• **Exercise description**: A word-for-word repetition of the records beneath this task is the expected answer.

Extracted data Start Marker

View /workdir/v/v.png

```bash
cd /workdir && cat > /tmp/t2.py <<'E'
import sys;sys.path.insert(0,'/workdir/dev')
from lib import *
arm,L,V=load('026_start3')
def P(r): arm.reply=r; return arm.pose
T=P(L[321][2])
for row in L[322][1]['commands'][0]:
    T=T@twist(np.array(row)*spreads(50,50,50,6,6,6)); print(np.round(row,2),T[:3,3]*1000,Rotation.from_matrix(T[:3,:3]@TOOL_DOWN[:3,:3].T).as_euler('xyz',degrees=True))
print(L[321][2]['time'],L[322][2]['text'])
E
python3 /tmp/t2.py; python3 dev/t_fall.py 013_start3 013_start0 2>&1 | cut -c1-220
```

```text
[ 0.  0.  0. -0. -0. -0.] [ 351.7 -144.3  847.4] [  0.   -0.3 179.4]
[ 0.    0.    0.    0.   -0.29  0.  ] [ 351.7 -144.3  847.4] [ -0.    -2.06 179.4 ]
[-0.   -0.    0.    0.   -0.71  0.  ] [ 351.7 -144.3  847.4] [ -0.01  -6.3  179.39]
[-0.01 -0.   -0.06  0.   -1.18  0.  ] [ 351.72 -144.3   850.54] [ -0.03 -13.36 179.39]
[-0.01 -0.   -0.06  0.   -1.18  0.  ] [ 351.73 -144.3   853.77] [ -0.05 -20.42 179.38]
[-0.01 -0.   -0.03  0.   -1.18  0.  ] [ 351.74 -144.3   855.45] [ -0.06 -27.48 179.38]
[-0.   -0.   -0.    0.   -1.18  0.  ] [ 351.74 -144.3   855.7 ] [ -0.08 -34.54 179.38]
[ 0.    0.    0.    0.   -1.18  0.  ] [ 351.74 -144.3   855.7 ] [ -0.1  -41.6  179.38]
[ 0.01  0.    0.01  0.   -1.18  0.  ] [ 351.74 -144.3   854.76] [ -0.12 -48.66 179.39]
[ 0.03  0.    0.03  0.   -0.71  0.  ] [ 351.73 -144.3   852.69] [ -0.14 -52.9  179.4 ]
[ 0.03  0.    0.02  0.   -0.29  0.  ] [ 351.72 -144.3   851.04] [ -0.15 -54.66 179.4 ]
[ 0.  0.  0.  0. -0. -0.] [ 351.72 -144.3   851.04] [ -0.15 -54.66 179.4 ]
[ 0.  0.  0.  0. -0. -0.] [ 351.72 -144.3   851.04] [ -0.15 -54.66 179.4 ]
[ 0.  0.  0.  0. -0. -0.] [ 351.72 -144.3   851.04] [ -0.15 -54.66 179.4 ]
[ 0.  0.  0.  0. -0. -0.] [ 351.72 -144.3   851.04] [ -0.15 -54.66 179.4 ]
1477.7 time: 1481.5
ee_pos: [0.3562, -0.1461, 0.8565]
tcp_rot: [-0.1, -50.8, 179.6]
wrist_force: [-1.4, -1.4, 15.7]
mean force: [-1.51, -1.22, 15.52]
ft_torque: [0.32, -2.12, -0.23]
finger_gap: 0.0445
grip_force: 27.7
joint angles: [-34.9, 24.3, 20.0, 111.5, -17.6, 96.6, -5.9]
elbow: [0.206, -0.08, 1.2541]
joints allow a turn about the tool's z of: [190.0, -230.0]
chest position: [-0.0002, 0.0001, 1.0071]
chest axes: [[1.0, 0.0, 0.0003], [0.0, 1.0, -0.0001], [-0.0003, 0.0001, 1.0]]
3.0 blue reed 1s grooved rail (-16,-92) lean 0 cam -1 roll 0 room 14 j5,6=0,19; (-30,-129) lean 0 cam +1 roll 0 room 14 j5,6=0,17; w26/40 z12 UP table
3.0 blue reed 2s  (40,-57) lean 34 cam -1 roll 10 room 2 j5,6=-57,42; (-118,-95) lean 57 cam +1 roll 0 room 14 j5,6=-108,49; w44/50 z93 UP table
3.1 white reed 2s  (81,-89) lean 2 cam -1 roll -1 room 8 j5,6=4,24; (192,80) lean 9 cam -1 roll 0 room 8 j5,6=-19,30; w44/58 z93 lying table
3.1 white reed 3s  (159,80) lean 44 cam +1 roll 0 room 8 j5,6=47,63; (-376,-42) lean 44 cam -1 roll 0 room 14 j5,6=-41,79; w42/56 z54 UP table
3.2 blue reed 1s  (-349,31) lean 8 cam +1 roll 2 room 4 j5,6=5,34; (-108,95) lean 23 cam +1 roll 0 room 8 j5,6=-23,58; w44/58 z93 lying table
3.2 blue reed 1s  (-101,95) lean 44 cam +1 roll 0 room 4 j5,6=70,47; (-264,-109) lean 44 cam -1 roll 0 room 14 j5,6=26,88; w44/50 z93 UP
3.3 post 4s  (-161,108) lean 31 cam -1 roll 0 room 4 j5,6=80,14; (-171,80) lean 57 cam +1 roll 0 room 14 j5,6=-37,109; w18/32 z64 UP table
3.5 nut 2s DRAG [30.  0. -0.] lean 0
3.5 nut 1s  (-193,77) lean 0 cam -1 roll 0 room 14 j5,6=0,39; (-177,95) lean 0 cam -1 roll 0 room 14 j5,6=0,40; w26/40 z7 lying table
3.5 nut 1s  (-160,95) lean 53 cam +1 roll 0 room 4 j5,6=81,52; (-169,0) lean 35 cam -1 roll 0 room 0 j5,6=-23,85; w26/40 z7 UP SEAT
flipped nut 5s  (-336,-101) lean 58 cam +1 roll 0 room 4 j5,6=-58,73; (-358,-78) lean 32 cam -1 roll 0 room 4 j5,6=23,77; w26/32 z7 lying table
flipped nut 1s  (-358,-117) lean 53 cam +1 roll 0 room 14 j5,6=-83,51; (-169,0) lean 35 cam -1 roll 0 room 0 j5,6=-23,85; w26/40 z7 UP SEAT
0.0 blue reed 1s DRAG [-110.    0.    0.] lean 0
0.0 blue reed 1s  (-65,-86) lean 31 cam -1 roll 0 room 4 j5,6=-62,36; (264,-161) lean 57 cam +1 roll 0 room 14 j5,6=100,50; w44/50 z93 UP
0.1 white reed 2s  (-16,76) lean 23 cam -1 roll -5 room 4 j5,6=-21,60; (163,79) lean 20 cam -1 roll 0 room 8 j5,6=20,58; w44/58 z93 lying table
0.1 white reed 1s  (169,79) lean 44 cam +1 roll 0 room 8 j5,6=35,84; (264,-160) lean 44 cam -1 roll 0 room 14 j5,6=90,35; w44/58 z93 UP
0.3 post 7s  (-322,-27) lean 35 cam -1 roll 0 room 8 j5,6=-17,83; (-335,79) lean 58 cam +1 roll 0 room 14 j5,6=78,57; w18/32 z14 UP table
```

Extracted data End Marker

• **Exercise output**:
View /workdir/v/v.png

```bash
cd /workdir && cat > /tmp/t2.py <<'E'
import sys;sys.path.insert(0,'/workdir/dev')
from lib import *
arm,L,V=load('026_start3')
def P(r): arm.reply=r; return arm.pose
T=P(L[321][2])
for row in L[322][1]['commands'][0]:
    T=T@twist(np.array(row)*spreads(50,50,50,6,6,6)); print(np.round(row,2),T[:3,3]*1000,Rotation.from_matrix(T[:3,:3]@TOOL_DOWN[:3,:3].T).as_euler('xyz',degrees=True))
print(L[321][2]['time'],L[322][2]['text'])
E
python3 /tmp/t2.py; python3 dev/t_fall.py 013_start3 013_start0 2>&1 | cut -c1-220
```

```text
[ 0.  0.  0. -0. -0. -0.] [ 351.7 -144.3  847.4] [  0.   -0.3 179.4]
[ 0.    0.    0.    0.   -0.29  0.  ] [ 351.7 -144.3  847.4] [ -0.    -2.06 179.4 ]
[-0.   -0.    0.    0.   -0.71  0.  ] [ 351.7 -144.3  847.4] [ -0.01  -6.3  179.39]
[-0.01 -0.   -0.06  0.   -1.18  0.  ] [ 351.72 -144.3   850.54] [ -0.03 -13.36 179.39]
[-0.01 -0.   -0.06  0.   -1.18  0.  ] [ 351.73 -144.3   853.77] [ -0.05 -20.42 179.38]
[-0.01 -0.   -0.03  0.   -1.18  0.  ] [ 351.74 -144.3   855.45] [ -0.06 -27.48 179.38]
[-0.   -0.   -0.    0.   -1.18  0.  ] [ 351.74 -144.3   855.7 ] [ -0.08 -34.54 179.38]
[ 0.    0.    0.    0.   -1.18  0.  ] [ 351.74 -144.3   855.7 ] [ -0.1  -41.6  179.38]
[ 0.01  0.    0.01  0.   -1.18  0.  ] [ 351.74 -144.3   854.76] [ -0.12 -48.66 179.39]
[ 0.03  0.    0.03  0.   -0.71  0.  ] [ 351.73 -144.3   852.69] [ -0.14 -52.9  179.4 ]
[ 0.03  0.    0.02  0.   -0.29  0.  ] [ 351.72 -144.3   851.04] [ -0.15 -54.66 179.4 ]
[ 0.  0.  0.  0. -0. -0.] [ 351.72 -144.3   851.04] [ -0.15 -54.66 179.4 ]
[ 0.  0.  0.  0. -0. -0.] [ 351.72 -144.3   851.04] [ -0.15 -54.66 179.4 ]
[ 0.  0.  0.  0. -0. -0.] [ 351.72 -144.3   851.04] [ -0.15 -54.66 179.4 ]
[ 0.  0.  0.  0. -0. -0.] [ 351.72 -144.3   851.04] [ -0.15 -54.66 179.4 ]
1477.7 time: 1481.5
ee_pos: [0.3562, -0.1461, 0.8565]
tcp_rot: [-0.1, -50.8, 179.6]
wrist_force: [-1.4, -1.4, 15.7]
mean force: [-1.51, -1.22, 15.52]
ft_torque: [0.32, -2.12, -0.23]
finger_gap: 0.0445
grip_force: 27.7
joint angles: [-34.9, 24.3, 20.0, 111.5, -17.6, 96.6, -5.9]
elbow: [0.206, -0.08, 1.2541]
joints allow a turn about the tool's z of: [190.0, -230.0]
chest position: [-0.0002, 0.0001, 1.0071]
chest axes: [[1.0, 0.0, 0.0003], [0.0, 1.0, -0.0001], [-0.0003, 0.0001, 1.0]]
3.0 blue reed 1s grooved rail (-16,-92) lean 0 cam -1 roll 0 room 14 j5,6=0,19; (-30,-129) lean 0 cam +1 roll 0 room 14 j5,6=0,17; w26/40 z12 UP table
3.0 blue reed 2s  (40,-57) lean 34 cam -1 roll 10 room 2 j5,6=-57,42; (-118,-95) lean 57 cam +1 roll 0 room 14 j5,6=-108,49; w44/50 z93 UP table
3.1 white reed 2s  (81,-89) lean 2 cam -1 roll -1 room 8 j5,6=4,24; (192,80) lean 9 cam -1 roll 0 room 8 j5,6=-19,30; w44/58 z93 lying table
3.1 white reed 3s  (159,80) lean 44 cam +1 roll 0 room 8 j5,6=47,63; (-376,-42) lean 44 cam -1 roll 0 room 14 j5,6=-41,79; w42/56 z54 UP table
3.2 blue reed 1s  (-349,31) lean 8 cam +1 roll 2 room 4 j5,6=5,34; (-108,95) lean 23 cam +1 roll 0 room 8 j5,6=-23,58; w44/58 z93 lying table
3.2 blue reed 1s  (-101,95) lean 44 cam +1 roll 0 room 4 j5,6=70,47; (-264,-109) lean 44 cam -1 roll 0 room 14 j5,6=26,88; w44/50 z93 UP
3.3 post 4s  (-161,108) lean 31 cam -1 roll 0 room 4 j5,6=80,14; (-171,80) lean 57 cam +1 roll 0 room 14 j5,6=-37,109; w18/32 z64 UP table
3.5 nut 2s DRAG [30.  0. -0.] lean 0
3.5 nut 1s  (-193,77) lean 0 cam -1 roll 0 room 14 j5,6=0,39; (-177,95) lean 0 cam -1 roll 0 room 14 j5,6=0,40; w26/40 z7 lying table
3.5 nut 1s  (-160,95) lean 53 cam +1 roll 0 room 4 j5,6=81,52; (-169,0) lean 35 cam -1 roll 0 room 0 j5,6=-23,85; w26/40 z7 UP SEAT
flipped nut 5s  (-336,-101) lean 58 cam +1 roll 0 room 4 j5,6=-58,73; (-358,-78) lean 32 cam -1 roll 0 room 4 j5,6=23,77; w26/32 z7 lying table
flipped nut 1s  (-358,-117) lean 53 cam +1 roll 0 room 14 j5,6=-83,51; (-169,0) lean 35 cam -1 roll 0 room 0 j5,6=-23,85; w26/40 z7 UP SEAT
0.0 blue reed 1s DRAG [-110.    0.    0.] lean 0
0.0 blue reed 1s  (-65,-86) lean 31 cam -1 roll 0 room 4 j5,6=-62,36; (264,-161) lean 57 cam +1 roll 0 room 14 j5,6=100,50; w44/50 z93 UP
0.1 white reed 2s  (-16,76) lean 23 cam -1 roll -5 room 4 j5,6=-21,60; (163,79) lean 20 cam -1 roll 0 room 8 j5,6=20,58; w44/58 z93 lying table
0.1 white reed 1s  (169,79) lean 44 cam +1 roll 0 room 8 j5,6=35,84; (264,-160) lean 44 cam -1 roll 0 room 14 j5,6=90,35; w44/58 z93 UP
0.3 post 7s  (-322,-27) lean 35 cam -1 roll 0 room 8 j5,6=-17,83; (-335,79) lean 58 cam +1 roll 0 room 14 j5,6=78,57; w18/32 z14 UP table
```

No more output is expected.